Pope Francis had begun the day celebrating Mass in St. Peter's Basilica for the Marian feast, which he said was a celebration of "a magnificent truth about God and about ourselves: From the moment that our Lord became incarnate in Mary, and for all time, he took on our humanity."

"To call Mary the mother of God reminds us," he said, that "God is close to humanity, even as a child is close to the mother who bears him in her womb."

God becoming human in the baby Jesus, the pope said, is an affirmation that human life "is precious and sacred to the Lord," so "to serve human life is to serve God."

"All life, from life in the mother's womb to that of the elderly, the suffering and the sick, and to that of the troublesome and even repellent, is to be welcomed, loved and helped," he said.

Pope Francis also drew people's attention to the fact that in the Gospel stories of Jesus' birth, Mary is silent. And the newborn Jesus, obviously, cannot speak.

"We need to remain silent as we gaze upon the crib," he said. "Pondering the crib, we discover anew that we are loved; we savor the real meaning of life. As we look on in silence, we let Jesus speak to our heart.

"May His lowliness lay low our pride; His poverty challenge our pomp; His tender love touch our hardened hearts," the pope prayed.

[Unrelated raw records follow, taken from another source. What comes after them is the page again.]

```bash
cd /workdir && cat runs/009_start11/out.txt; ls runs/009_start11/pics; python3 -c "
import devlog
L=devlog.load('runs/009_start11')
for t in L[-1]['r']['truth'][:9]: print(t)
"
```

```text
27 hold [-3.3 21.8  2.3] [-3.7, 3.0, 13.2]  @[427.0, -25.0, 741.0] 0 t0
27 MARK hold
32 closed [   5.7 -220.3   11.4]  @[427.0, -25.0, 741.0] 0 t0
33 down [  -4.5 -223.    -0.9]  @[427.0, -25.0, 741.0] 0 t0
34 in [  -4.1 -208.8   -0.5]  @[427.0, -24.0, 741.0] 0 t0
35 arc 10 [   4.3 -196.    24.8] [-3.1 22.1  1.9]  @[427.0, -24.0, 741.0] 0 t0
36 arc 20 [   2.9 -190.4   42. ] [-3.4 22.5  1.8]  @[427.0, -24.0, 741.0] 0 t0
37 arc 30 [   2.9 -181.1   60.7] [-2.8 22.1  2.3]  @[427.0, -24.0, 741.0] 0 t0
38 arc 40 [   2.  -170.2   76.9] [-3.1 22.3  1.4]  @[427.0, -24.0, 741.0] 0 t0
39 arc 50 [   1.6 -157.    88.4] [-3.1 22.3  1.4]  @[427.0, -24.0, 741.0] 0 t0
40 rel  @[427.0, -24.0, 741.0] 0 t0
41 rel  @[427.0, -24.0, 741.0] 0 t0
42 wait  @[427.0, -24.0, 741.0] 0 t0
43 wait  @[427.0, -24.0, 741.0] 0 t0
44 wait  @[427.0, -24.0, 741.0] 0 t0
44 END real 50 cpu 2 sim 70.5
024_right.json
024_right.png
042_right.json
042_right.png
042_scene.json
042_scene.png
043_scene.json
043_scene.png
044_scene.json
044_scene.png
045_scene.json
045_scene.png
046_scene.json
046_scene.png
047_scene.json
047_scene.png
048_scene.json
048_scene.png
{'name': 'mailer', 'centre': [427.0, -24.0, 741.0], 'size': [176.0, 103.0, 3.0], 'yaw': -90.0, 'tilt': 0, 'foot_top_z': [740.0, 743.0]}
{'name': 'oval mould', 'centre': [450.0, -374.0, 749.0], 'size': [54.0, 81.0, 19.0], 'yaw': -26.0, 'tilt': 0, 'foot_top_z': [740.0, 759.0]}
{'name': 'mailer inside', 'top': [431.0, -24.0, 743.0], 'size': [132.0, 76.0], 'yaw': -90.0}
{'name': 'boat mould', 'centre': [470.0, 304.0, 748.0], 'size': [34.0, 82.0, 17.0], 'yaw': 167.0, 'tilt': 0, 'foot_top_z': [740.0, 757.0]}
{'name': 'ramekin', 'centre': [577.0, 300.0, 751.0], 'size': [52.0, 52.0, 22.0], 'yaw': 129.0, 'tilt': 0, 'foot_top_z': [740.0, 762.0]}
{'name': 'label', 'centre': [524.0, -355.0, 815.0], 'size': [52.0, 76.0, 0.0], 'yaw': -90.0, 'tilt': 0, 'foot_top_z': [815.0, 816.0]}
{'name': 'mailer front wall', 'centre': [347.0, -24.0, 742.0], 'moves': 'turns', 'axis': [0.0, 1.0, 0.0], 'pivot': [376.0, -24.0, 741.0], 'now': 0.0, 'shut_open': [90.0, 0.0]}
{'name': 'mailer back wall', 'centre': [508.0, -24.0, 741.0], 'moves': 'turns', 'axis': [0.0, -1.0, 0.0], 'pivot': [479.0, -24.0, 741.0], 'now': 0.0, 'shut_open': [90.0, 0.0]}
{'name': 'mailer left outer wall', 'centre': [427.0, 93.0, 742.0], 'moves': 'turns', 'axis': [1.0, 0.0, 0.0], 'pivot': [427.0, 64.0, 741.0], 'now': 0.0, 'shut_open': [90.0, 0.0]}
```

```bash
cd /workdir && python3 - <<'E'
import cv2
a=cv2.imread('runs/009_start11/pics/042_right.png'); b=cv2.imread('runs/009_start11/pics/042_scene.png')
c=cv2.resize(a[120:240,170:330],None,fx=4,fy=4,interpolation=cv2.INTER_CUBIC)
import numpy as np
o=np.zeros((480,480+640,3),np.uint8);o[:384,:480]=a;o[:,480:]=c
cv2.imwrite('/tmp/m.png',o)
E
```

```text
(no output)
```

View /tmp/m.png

Celebrating evening prayer Dec. 31 and offering thanks to God for the year that was ending, Pope Francis gave a special acknowledgement to people — especially parents and teachers — who are "artisans of the common good," working to help their families, neighbors and communities each day without fanfare.

But, he said, people also must acknowledge that God gave humanity the year 2017 "whole and sound," yet "we human beings have in many ways wasted and wounded it with works of death, with lies and injustices. Wars are the flagrant sign of this backsliding and absurd pride. But so are all the small and great offenses against life, truth and solidarity, which cause multiple forms of human, social and environmental degradation."

Pope prints postcard illustrating the horror of war

By Catholic News Service

VATICAN CITY — As 2017 drew to a close, the horrors of war and people's yearnings for peace were on Pope Francis' mind and in his prayers.

In an unusual move late Dec. 30, the pope had the Vatican press office and Vatican media distribute a copy of a famous photograph from the aftermath of the atomic bombing of Nagasaki.

The photo shows a young boy, about 10 years old, carrying his dead little brother on his back. The boy is taking his brother to be cremated.

On the back of the card, Pope Francis wrote, "The fruit of war" and signed his name.

Below his signature, the pope explained that the photo was taken by U.S. Marine Corps photographer Joseph Roger O'Donnell. After the bombs were dropped on Hiroshima and Nagasaki in 1945, O'Donnell was assigned to document the scenes.

"The sadness of the child is expressed only by his lips, bitten and oozing blood," the pope wrote.

The Vatican newspaper, L'Osservatore Romano, printed a copy of the photograph and pope's explanation on the back page of its edition for Jan. 1, the Catholic Church's World Peace Day.